Peki, şimdi bağlanma türleri ile yeme bozukluğu arasında nasıl bir ilişki olabilir ona bakalım...
Bowbly’nin kuramına göre güvenli bağlanamayan bebek, bireysel ihtiyaçlarını karşılayamayacaktır ve en temel gereksinimi olan beslenmeyi sürdüremeyecektir. Ve haliyle parmak emme ya da biberon ile bu ihtiyacını gidermeye çalışacaktır. Oral olarak doyuma ulaşamayan bebek birincil bakım verenle duygusal bir ilişki kuramadığı için, başa çıkılamaz düzeyde olan anksiyeteden kurtulmak için bu davranışı ödünleyecektir. Yaşamın ilerleyen dönemlerinde bu alışkanlığı devam edecek ve yeme bozukluğuna sahip olacaktır. Güvensiz bağlanan bireylerde olduğu gibi yeme bozukluğu hastalarında da düşük benlik saygısı, yetersizlik ve işe yaramazlık duyguları gelişebilmektedir ve bu da fikrimi destekler niteliktedir.

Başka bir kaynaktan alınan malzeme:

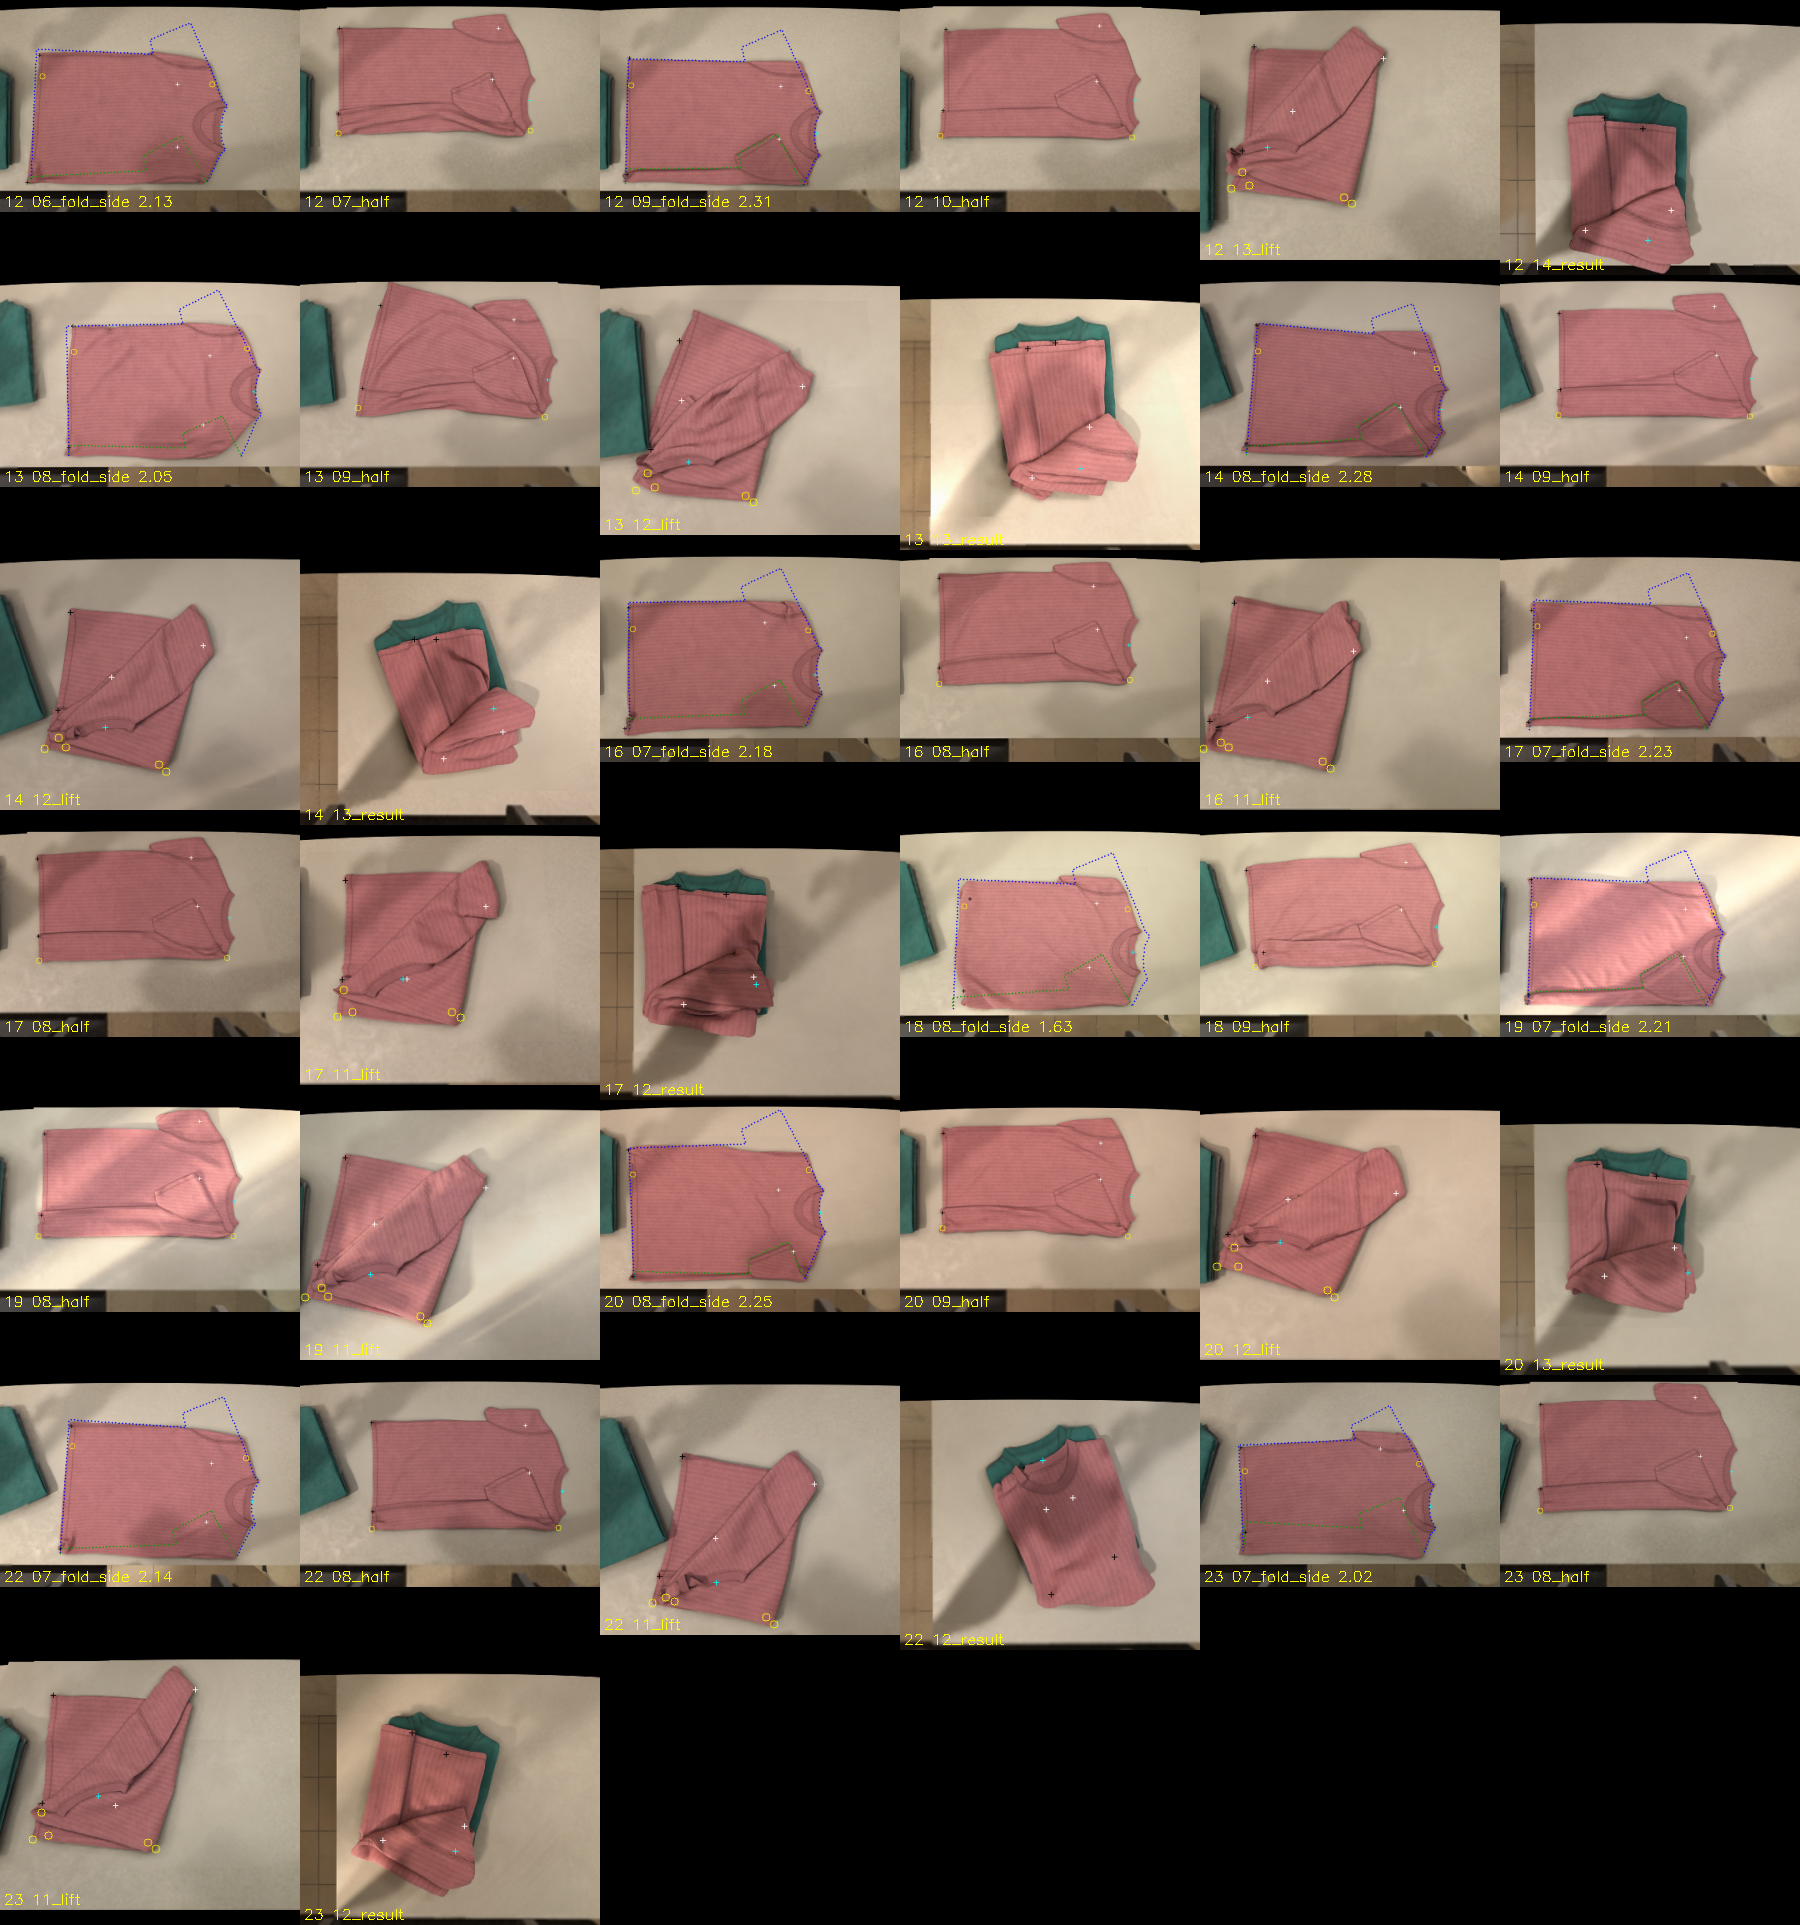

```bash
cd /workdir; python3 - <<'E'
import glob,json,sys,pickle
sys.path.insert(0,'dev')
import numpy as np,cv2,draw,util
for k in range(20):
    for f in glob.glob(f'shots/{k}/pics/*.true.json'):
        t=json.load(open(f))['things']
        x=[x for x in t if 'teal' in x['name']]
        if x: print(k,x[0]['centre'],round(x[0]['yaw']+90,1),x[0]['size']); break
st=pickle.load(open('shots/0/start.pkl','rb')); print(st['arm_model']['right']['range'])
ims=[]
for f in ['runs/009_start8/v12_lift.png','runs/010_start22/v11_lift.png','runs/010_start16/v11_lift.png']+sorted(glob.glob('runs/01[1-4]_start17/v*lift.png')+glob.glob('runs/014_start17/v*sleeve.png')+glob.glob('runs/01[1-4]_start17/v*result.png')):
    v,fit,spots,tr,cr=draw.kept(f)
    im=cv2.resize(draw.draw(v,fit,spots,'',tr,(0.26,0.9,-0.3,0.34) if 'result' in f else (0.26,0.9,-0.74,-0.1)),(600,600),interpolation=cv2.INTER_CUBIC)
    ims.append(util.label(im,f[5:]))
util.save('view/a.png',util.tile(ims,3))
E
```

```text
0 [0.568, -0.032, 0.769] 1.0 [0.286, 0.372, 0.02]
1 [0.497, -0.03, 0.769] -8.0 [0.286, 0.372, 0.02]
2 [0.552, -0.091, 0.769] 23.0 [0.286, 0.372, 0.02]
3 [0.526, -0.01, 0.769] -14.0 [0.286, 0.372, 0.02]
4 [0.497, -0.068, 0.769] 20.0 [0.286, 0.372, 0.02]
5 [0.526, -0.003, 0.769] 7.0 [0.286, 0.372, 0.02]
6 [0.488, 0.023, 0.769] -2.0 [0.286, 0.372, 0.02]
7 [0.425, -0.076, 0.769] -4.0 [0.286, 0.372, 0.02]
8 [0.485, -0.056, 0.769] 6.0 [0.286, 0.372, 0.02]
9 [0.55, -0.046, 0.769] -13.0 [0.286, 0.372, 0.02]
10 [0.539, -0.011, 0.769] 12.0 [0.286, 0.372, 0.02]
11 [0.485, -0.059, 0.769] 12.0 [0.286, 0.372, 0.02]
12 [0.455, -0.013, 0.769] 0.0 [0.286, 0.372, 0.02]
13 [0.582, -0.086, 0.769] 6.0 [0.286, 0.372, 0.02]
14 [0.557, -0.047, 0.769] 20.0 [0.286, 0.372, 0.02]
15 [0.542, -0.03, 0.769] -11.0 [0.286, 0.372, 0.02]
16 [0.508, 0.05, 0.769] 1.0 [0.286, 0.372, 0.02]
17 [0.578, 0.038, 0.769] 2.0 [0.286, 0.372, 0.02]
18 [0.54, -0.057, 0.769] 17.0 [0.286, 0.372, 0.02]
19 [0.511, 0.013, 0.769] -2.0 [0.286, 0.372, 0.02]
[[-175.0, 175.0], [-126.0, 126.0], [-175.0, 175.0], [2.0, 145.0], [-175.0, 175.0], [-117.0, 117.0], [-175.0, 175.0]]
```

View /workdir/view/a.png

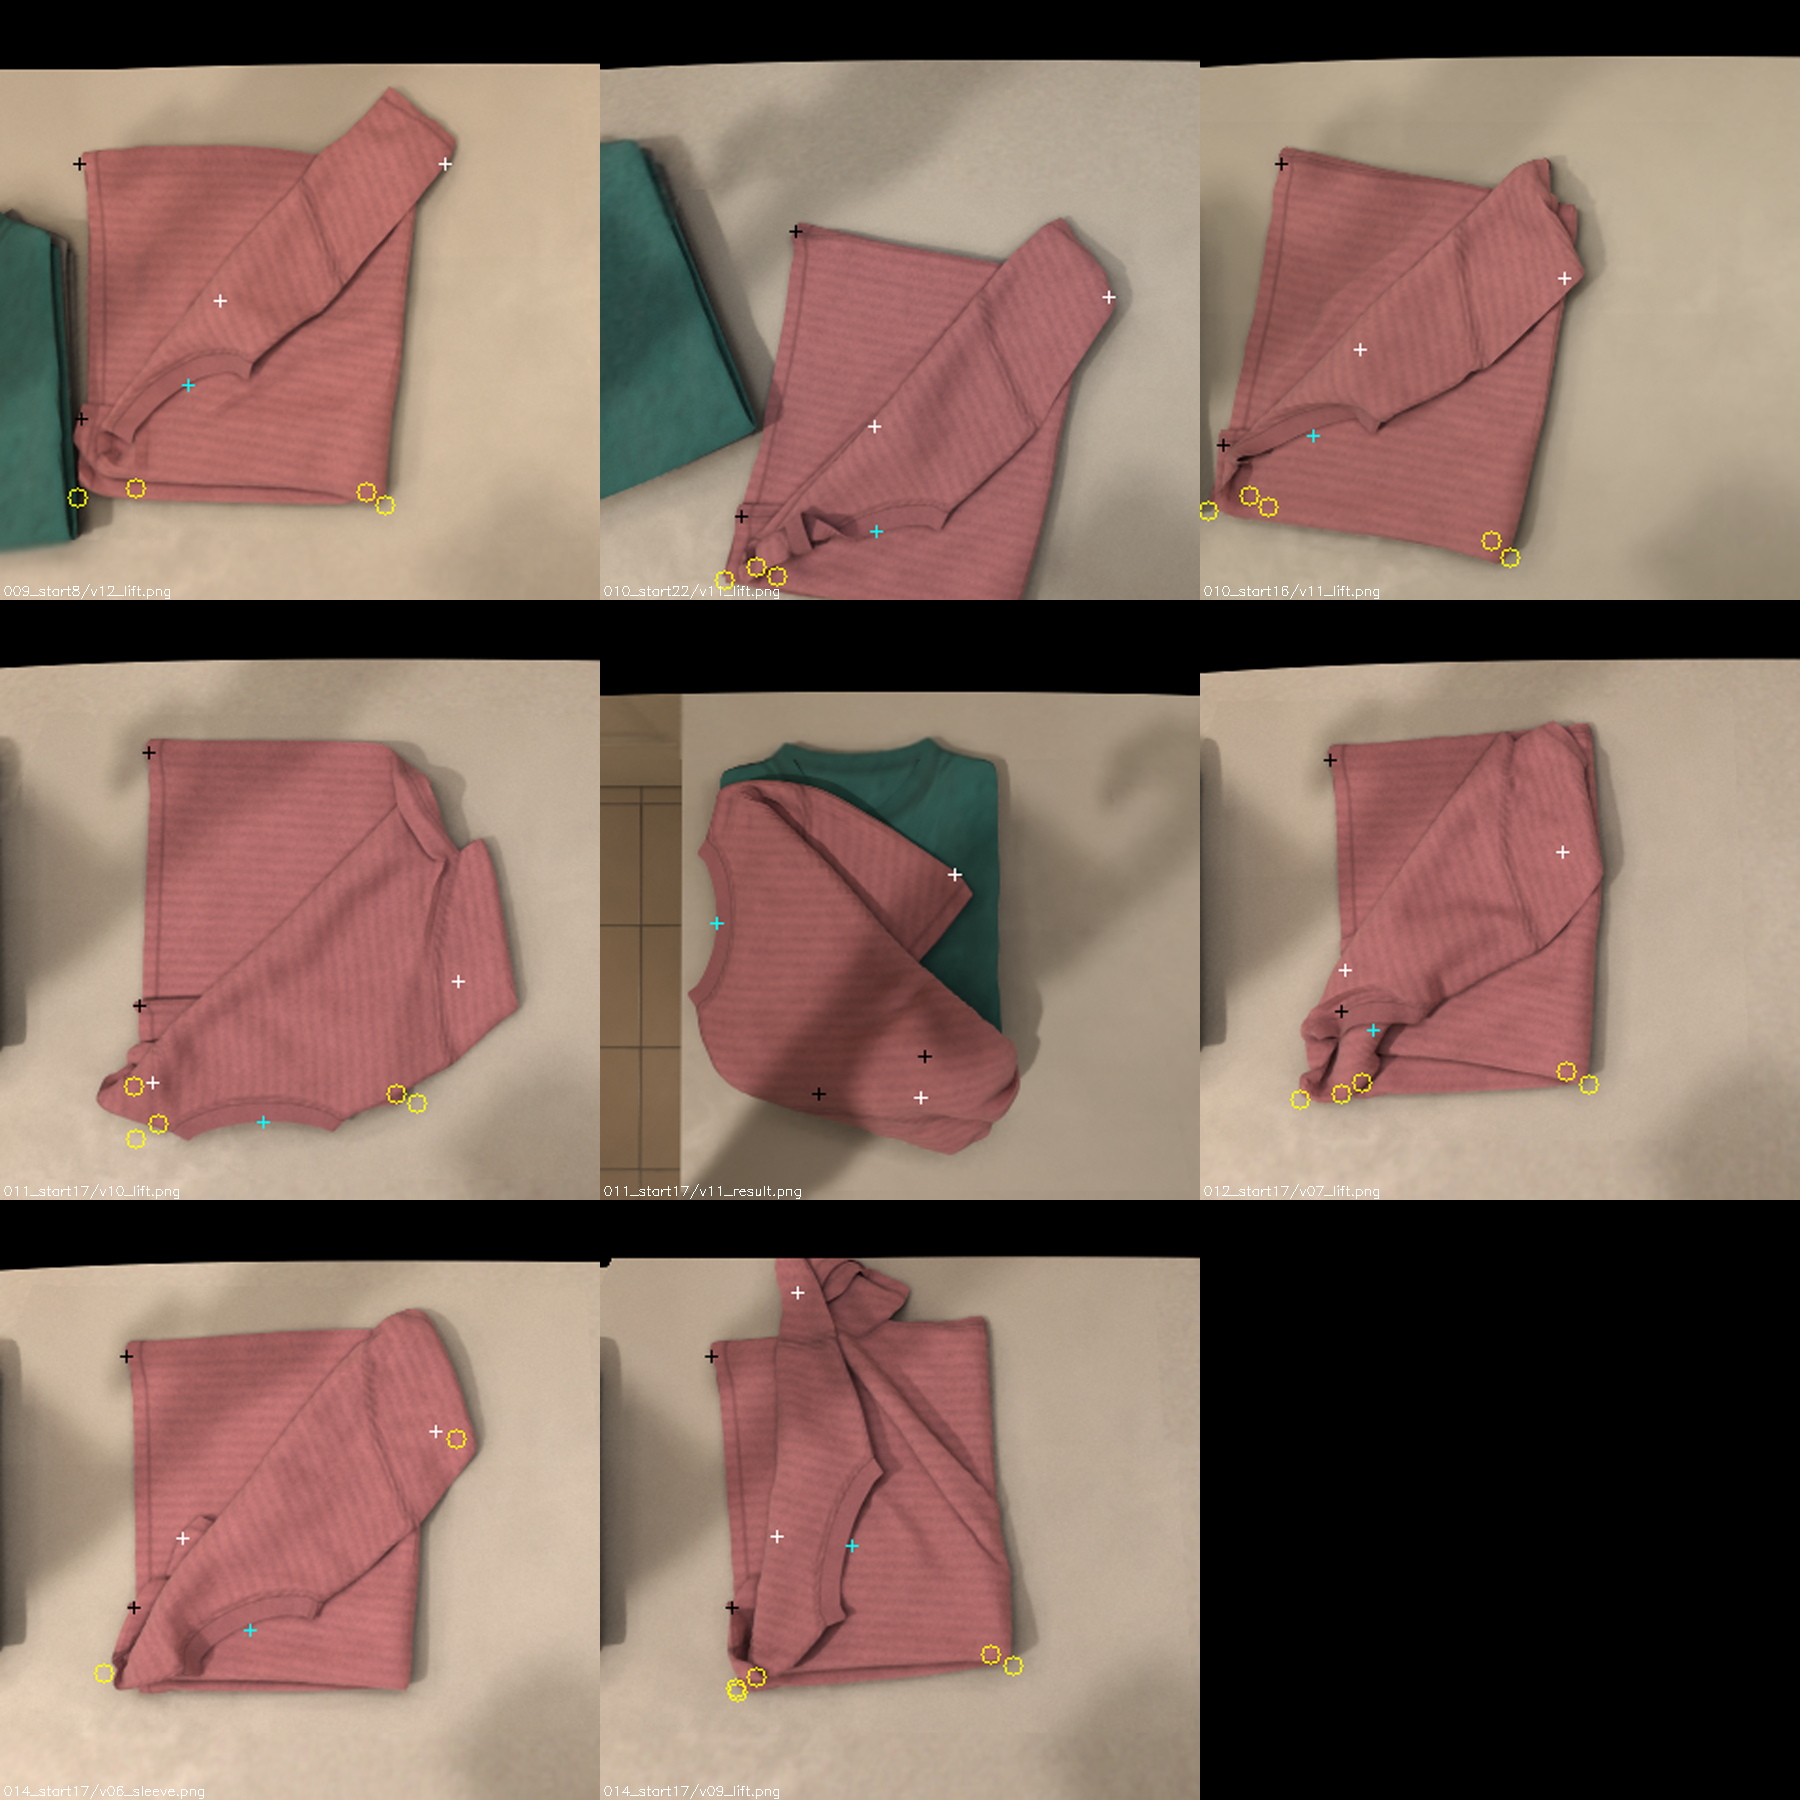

Freud’un kuramı ile düşüncelerimi desteklemem gerekirse değineceğim husus; güvensiz bağlanan bebek psikoseksüel kurama göre oral dönemde fiksasyon yaşayacak ve gelecek dönemlerde bağımlılığa ve okb’ye yatkın, kontrolcü ve kıskanç bir kişiliğe sahip olacaktır. (Oral dönem, bu kuramda bireyin doğumdan yaklaşık 1 yaşına kadar olan dönemini ifade eder ve bu dönemde beslenme ve ağız yoluyla tatmin önemlidir.) En kolay ulaşılabilir şey olan besinlerle ilişkisi sağlıksız olacak ve kişi kendini kusturarak aslında kendi kendine her şeyin kontrolünü sağlayabildiği hissini yaşamaktan zevk alacaktır.